1866年、ウフィツィ美術館の建物内、ロッジャ・デイ・ランツィの裏手にある1階に「レアーリ・ポステ(王立郵便局)」が開設されました。この郵便局は1917年まで営業を続け、その後は主に展示スペースとして利用されました。

19世紀の変遷

美術コレクションは当初、種類ごとに分類されており、絵画は科学関連の展示物とは区別されていました。科学関連の展示物は、主に動物学と自然史に焦点を当てた「ラ・スペコラ」と呼ばれる新しい博物館に移設されました。 19世紀には、展示スペースを確保するため、多くのルネサンス期の彫像がバルジェッロ国立博物館に移され、一部のエトルリア時代の作品も考古学博物館へ移されました。

ヌオーヴィ・ウフィツィ

長年にわたり、この美術館は数回にわたり改修が行われ、増え続ける美術コレクションを収蔵するために拡張されてきました。
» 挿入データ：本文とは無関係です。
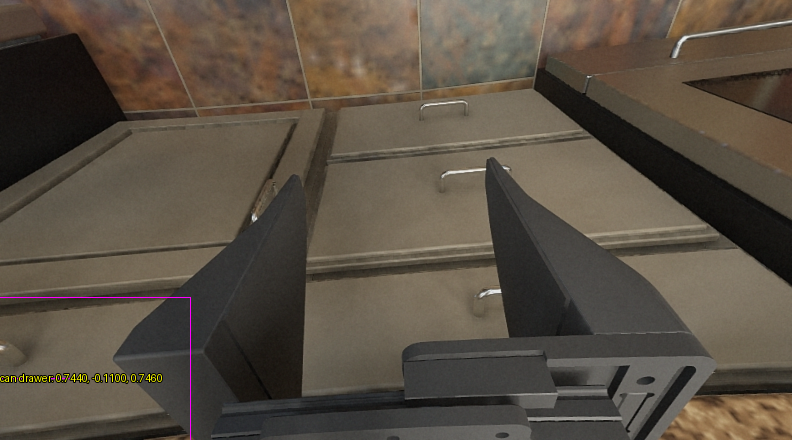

1989年に始まった「ヌオーヴィ・ウフィツィ(新ウフィツィ)」プロジェクトは、この継続的な拡張の一環であり、歴史的建築を保存しつつ、来館者の体験とセキュリティを向上させるために、近代化を図り、展示スペースや施設を増設することに重点を置いています。

展示スペースが拡張され、以前はスペース不足のために通常展示されていなかった作品も、来館者が鑑賞できるようになりました。

ウフィツィ美術館の保全:襲撃と活動

ウフィツィ美術館は、所蔵美術品に対する脅威に直面してきました。その一例として、1993年にマフィアによる自動車爆弾テロが発生し、宮殿が損傷を受け、5人が死亡したほか、ニオベの間にある5点の美術品が破壊されました。 2022年と2024年には、気候変動活動家たちが化石燃料の使用や政府の無策に抗議するため、ボッティチェリの絵画を保護するガラスに自らを接着剤で貼り付けたが、美術品に被害はなかった。それ以来、同美術館は警備体制をさらに強化し、貴重な作品周辺の保護対策を徹底している。

人気のアートスポット

ルネッサンス芸術と歴史の重要な場所として、ウフィツィ美術館はフィレンツェとイタリアの文化遺産の中心となっている。2023年には約240万人が訪れ、世界で最も重要な美術館のひとつに数えられている。ミケランジェロ、レオナルド・ダ・ヴィンチ、ボッティチェリといった芸術家によるルネサンス絵画や傑作の世界的なコレクションは、世界中の人々を魅了し続けている。